In Japan, Trump bonded once again with his old buddy “Shinzo” and reminisced about the early days of his presidency, when he was was surprised to learn “there were so many countries.” In China, he seemed as wide-eyed and awestruck by the pomp and pageantry as a six-year-old seeing the big Snoopy balloon at the Macy’s Thanksgiving Day Parade for the first time.

In fact, all the Asian countries went out of their way to put on a really big show for the president, making sure he knew that the show was bigger for him than any other president in history. They clearly saw that he was easily flattered and manipulated by watching his reaction to the trip to the Middle East earlier this year, when Saudi Arabia staged a glittering spectacle on his behalf and Trump glowed with visible pride that they recognized his greatness.

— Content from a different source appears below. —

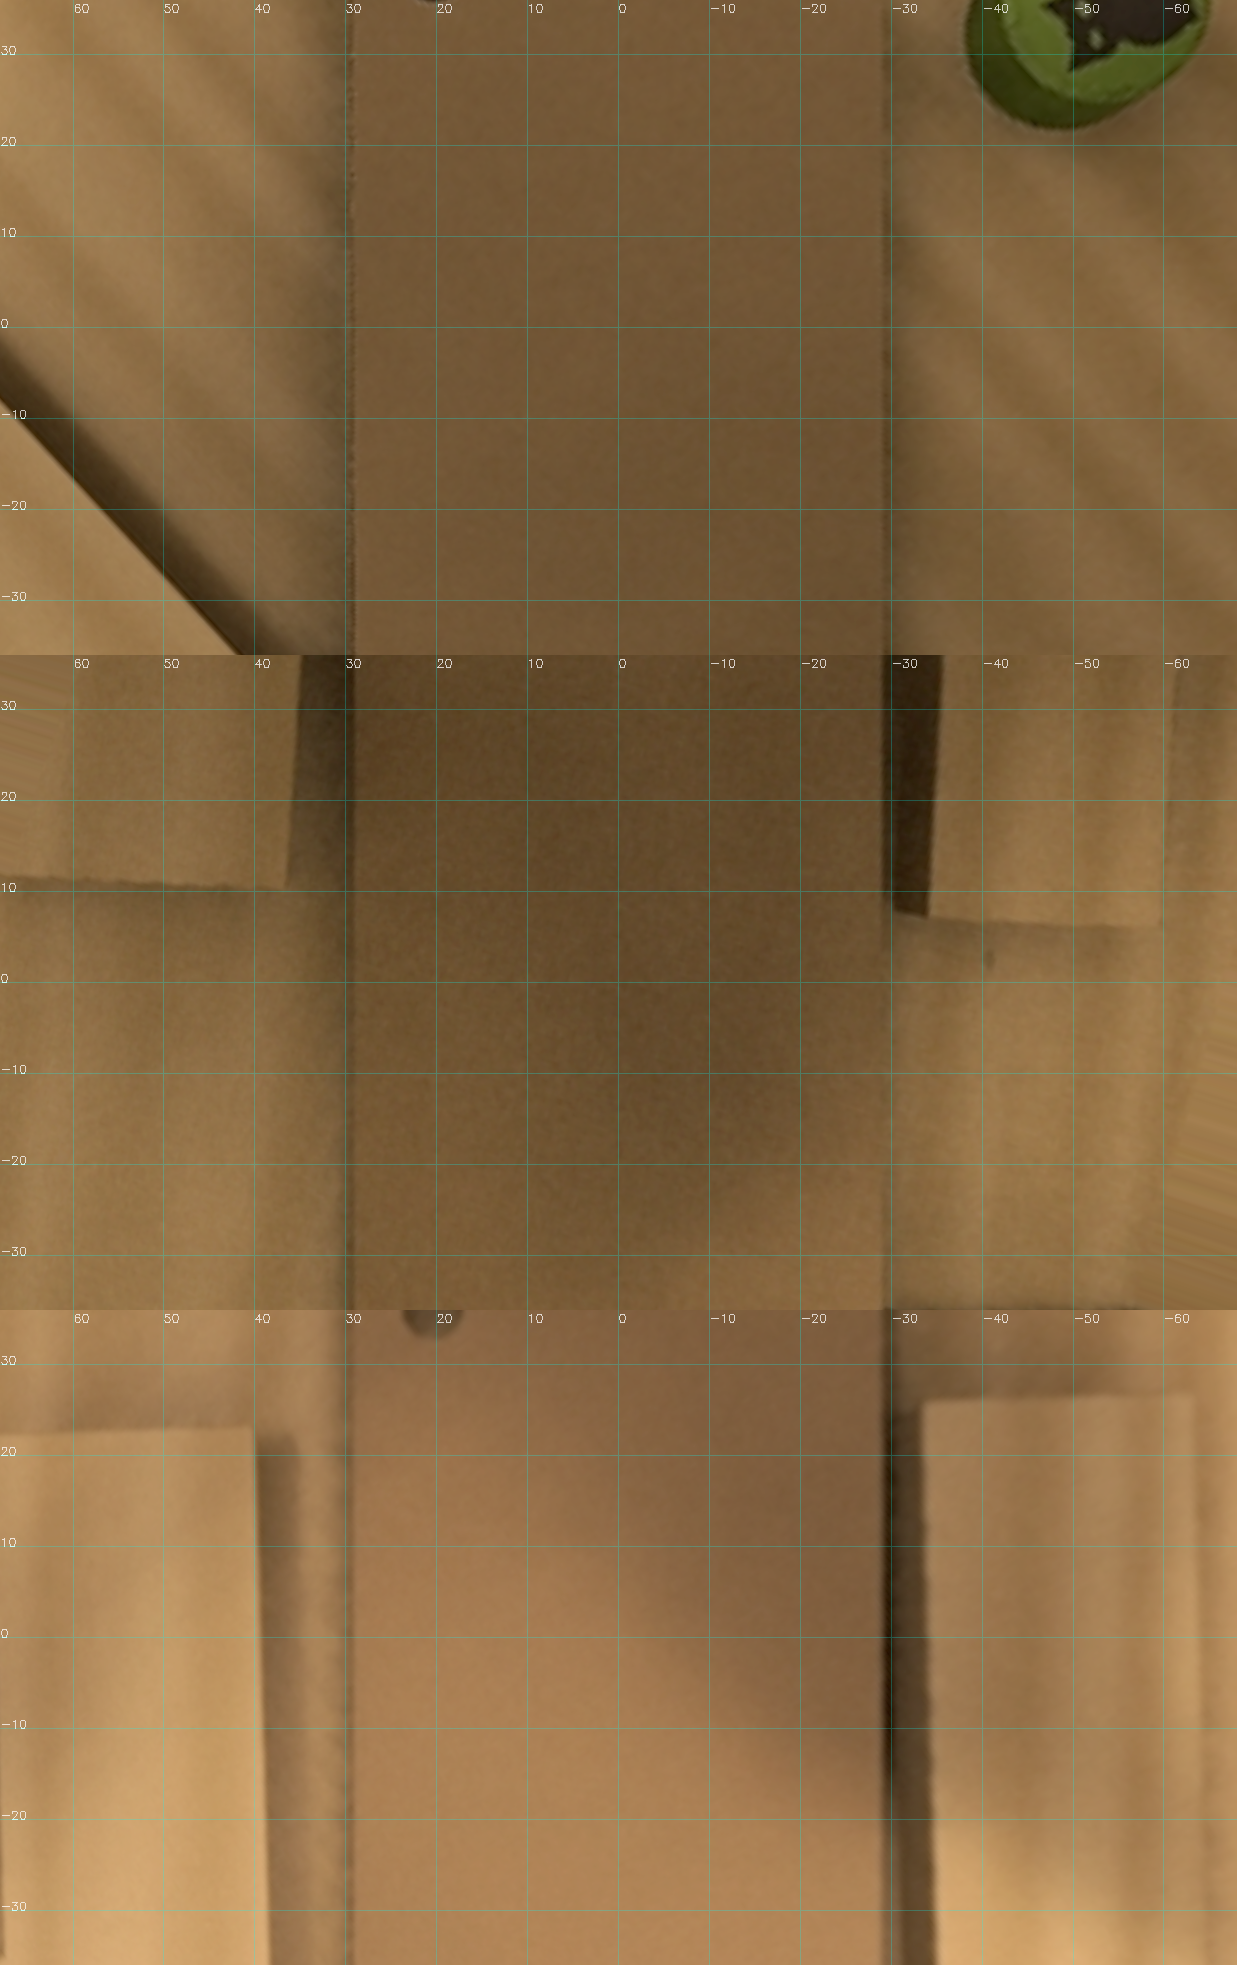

After all, he graciously responded later in June by shrugging off the Saudi-led blockade against Qatar, a longtime American ally, much to the surprise of his own Secretary of State. Saudi flattery is still paying off, with Trump apparently supporting Crown Prince Mohammed bin Salman’s arrest of his rivals, sending his right-hand man Jared Kushner to chew the fat with the young prince into the wee hours and later tweeting that he has “great confidence” in Prince Mohammed.

The Chinese clearly took a page from the Saudis’ book, feting Trump like a visiting emperor with nonstop accolades and what they called “state visit plus,” complete with the first tour of the Forbidden City ever offered to a visiting president, as well as parades, formal banquets and visits to the opera. Trump couldn’t have been happier, so much so that he pretty much decided that all of his complaints about Chinese trade practices on the campaign trail were actually the fault of his predecessors.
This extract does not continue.